Profesor de Filosofía en Oxford, Carlos Fraenkel busca en sus ensayos
acomodar la Historia del pensamiento y sus protagonistas clásicos al
devenir contemporáneo. En «Enseñar Platón en Palestina» ensaya sus
presupuestos en tierra hostil
Carlos Fraenkel decidió convertirse en un filósofo aventurero en un
mundo dividido por los integrismos religiosos. Mientras trabajaba textos
filosóficos árabes y hebreos para su tesis doctoral quiso reforzar sus
conocimientos de árabe con un intercambio lingüístico con estudiantes
egipcios: «Ellos querían salvar mi alma y evitar que ardiera en el
infierno, convirtiéndome al islam. Yo quería salvarles de perder su vida
real por una ilusoria vida eterna, convirtiéndoles a la visión secular
del mundo en que me había criado», recuerda. La partida de los
«convencimientos» acabó en tablas. Ni Fraenkel (Berlín, 1971) se hizo
musulmán ni sus amigos egipcios se volvieron ateos, pero quedaron dos
preguntas en el aire que marcarían la trayectoria de este profesor de
las universidades de Oxford y McGill en Montreal: ¿Puede resultar útil
la filosofía, fuera de los confines de la academia? ¿Y puede ayudar la
filosofía a convertir las tensiones que surgen de la diversidad en
cultura del debate? Para responder a ambas cuestiones, Fraenkel
desarrolló entre 2006 y 2011 cinco talleres filosóficos: en la
universidad palestina de Jerusalén Este, en la universidad islámica en
Indonesia, con los miembros de la comunidad hasídica en Nueva York, con
los alumnos de un instituto afro-brasileño en Salvador de Bahía y en una
comunidad indígena mohawk en Norteamérica. Reunidos en el libro
«Enseñar Platón en Palestina» (Ariel), los debates tienen como
denominador común, según el autor, la búsqueda conjunta de la verdad
revisando creencias que parecen ciertas e inamovibles. En el caso
palestino, Fraenkel afrontó la previsible antítesis entre Occidente e
islam, pero intentó que el debate naciera del propio islam y la variedad
de sus intérpretes: desde pensadores heterodoxos como Abu Bark al-Razi
hasta la ortodoxia de Ibn Taymiya. El primero se refería a Sócrates como
el «imán» de su autobiografía filosófica y el segundo consideraba la
lógica griega una adulteración del islam puro.
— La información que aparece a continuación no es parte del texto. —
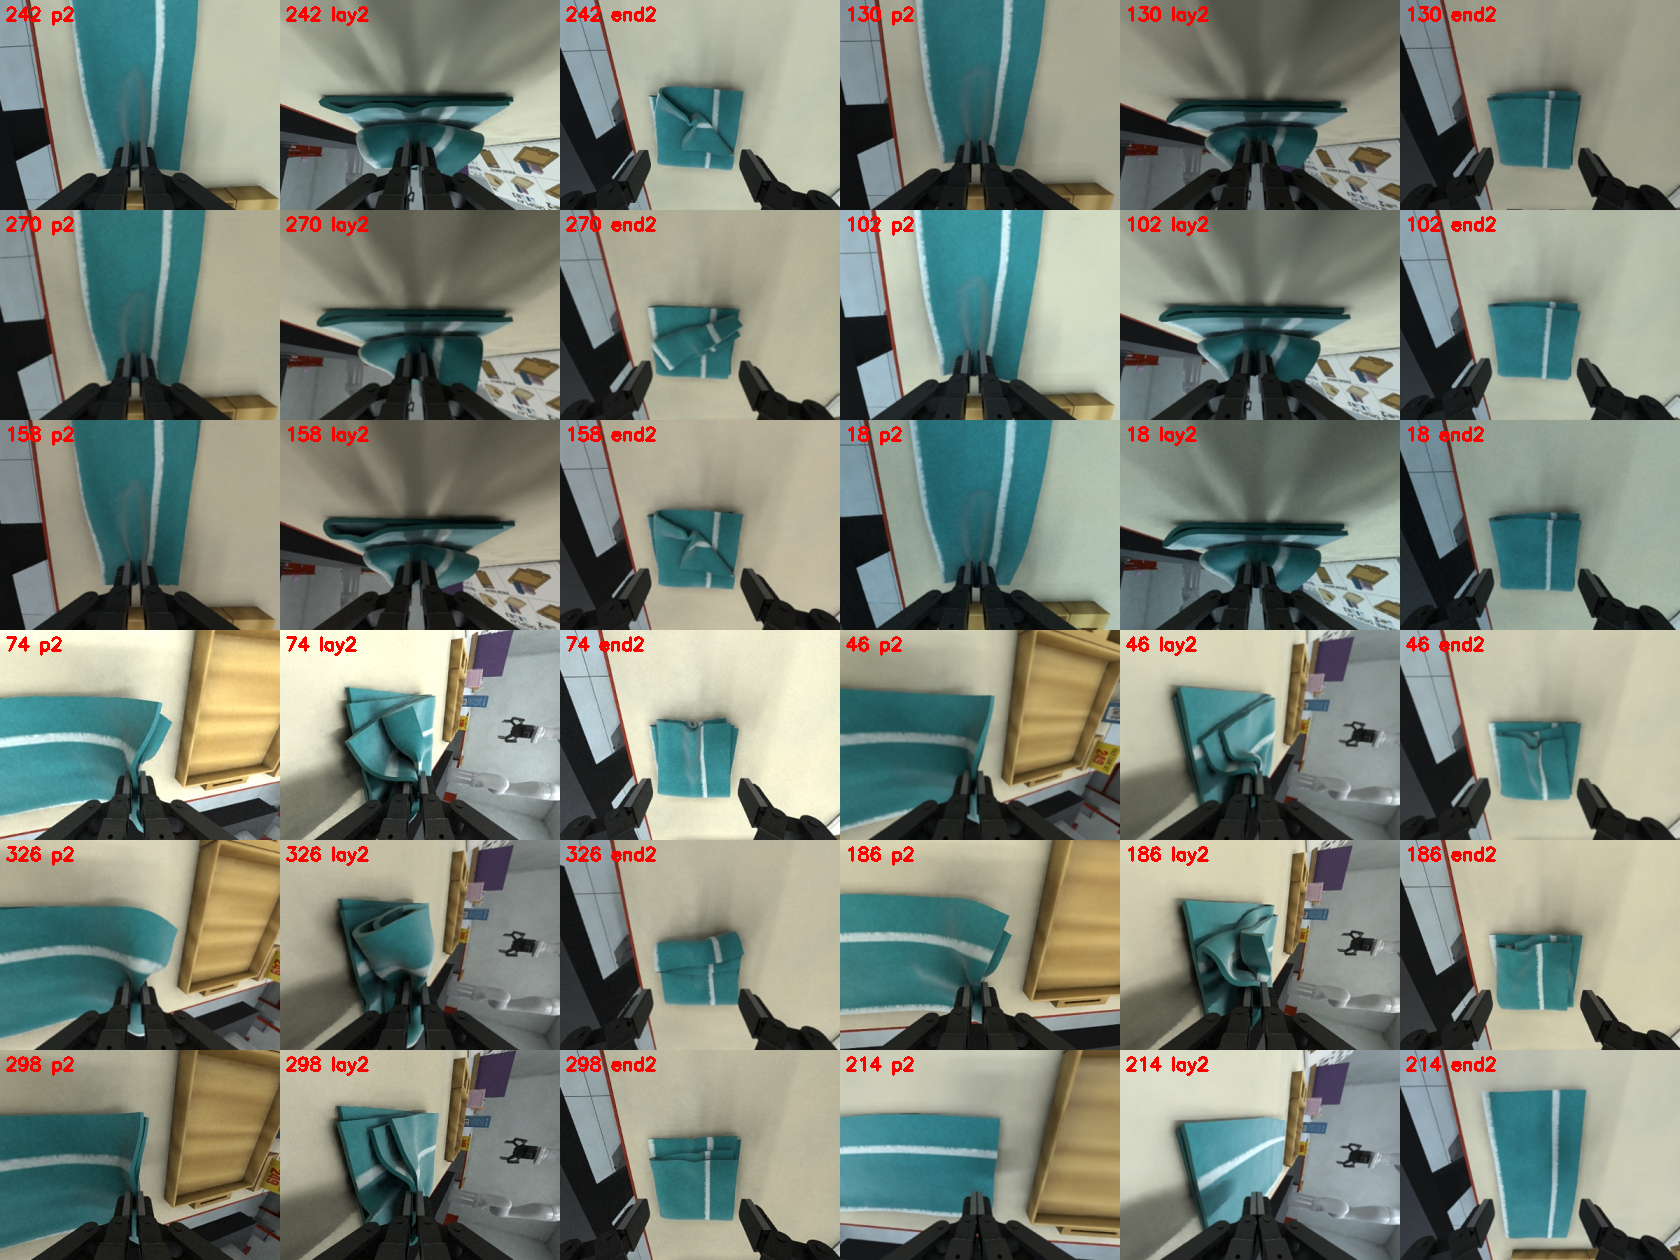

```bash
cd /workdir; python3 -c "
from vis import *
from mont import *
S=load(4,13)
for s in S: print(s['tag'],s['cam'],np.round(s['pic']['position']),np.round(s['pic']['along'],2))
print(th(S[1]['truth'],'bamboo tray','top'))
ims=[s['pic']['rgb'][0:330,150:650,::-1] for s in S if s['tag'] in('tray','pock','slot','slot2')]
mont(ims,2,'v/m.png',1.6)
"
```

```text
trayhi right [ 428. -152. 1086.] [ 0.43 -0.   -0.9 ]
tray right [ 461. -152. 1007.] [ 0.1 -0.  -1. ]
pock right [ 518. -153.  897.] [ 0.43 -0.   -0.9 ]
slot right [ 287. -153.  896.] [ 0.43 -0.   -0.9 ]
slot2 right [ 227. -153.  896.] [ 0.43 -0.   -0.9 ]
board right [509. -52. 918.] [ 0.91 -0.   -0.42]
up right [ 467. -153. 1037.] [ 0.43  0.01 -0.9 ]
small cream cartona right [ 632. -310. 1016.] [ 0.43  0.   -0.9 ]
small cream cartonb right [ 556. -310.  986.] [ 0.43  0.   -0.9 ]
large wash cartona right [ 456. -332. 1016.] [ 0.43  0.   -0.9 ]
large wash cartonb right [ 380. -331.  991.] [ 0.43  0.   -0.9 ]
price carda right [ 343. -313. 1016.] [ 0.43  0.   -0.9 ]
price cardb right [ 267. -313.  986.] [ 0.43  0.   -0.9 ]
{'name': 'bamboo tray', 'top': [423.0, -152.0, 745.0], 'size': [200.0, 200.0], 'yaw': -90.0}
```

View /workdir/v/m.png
¿El ágora ateniense puede resucitar en cualquier rincón?
En el siglo V antes de nuestra era, Sócrates llevó la filosofía a las
calles de Atenas y yo quiero hacer lo mismo en el siglo XXI. Una
filosofía aplicable a a comunidades divididas: desde el conflicto entre
árabes e israelíes en Oriente Medio a las luchas sociales de Brasil y
las secuelas del colonialismo en las tribus indias de la América del
Norte. Sin una mínima base filosófica resulta difícil conversar. La
filosofía ha de estar presente en los programas escolares. La diferencia
con Sócrates es que cuando abordo temas filosóficos intento ser más
cortés con mis interlocutores y no tratarlos de ignorantes como hacía
él. Por eso lo mataron… ¡Yo no quiero acabar así!
Me habla de Sócrates, pero su libro se titula «Enseñar Platón en Palestina».
Lo confieso: Platón suena mejor combinado con Palestina, de ahí el
título, pero mi modelo filosófico es más socrático que platónico. Platón
era un elitista que metía a todo el mundo en su caverna. Yo aspiro a lo
contrario: globalizar el saber. De todas formas, Sócrates no dejó nada
escrito y lo que sabemos de él nos llegó a través de Platón. En
Palestina cautivé a mis alumnos con la lectura y discusión de sus obras,
en especial «La República». Cuando se enteraron del desdén que sentía
Platón por la democracia, se quedaron tan sorprendidos como mis alumnos
de Montreal. Señalaron, con algo de incomodidad, similitudes entre el
gobierno ideal platónico e instituciones teocráticas de Irán, como el
líder supremo, el Consejo de Guardianes y la Asamblea de Expertos.
Harán falta muchas de esas clases para llegar a la paz en Oriente Medio.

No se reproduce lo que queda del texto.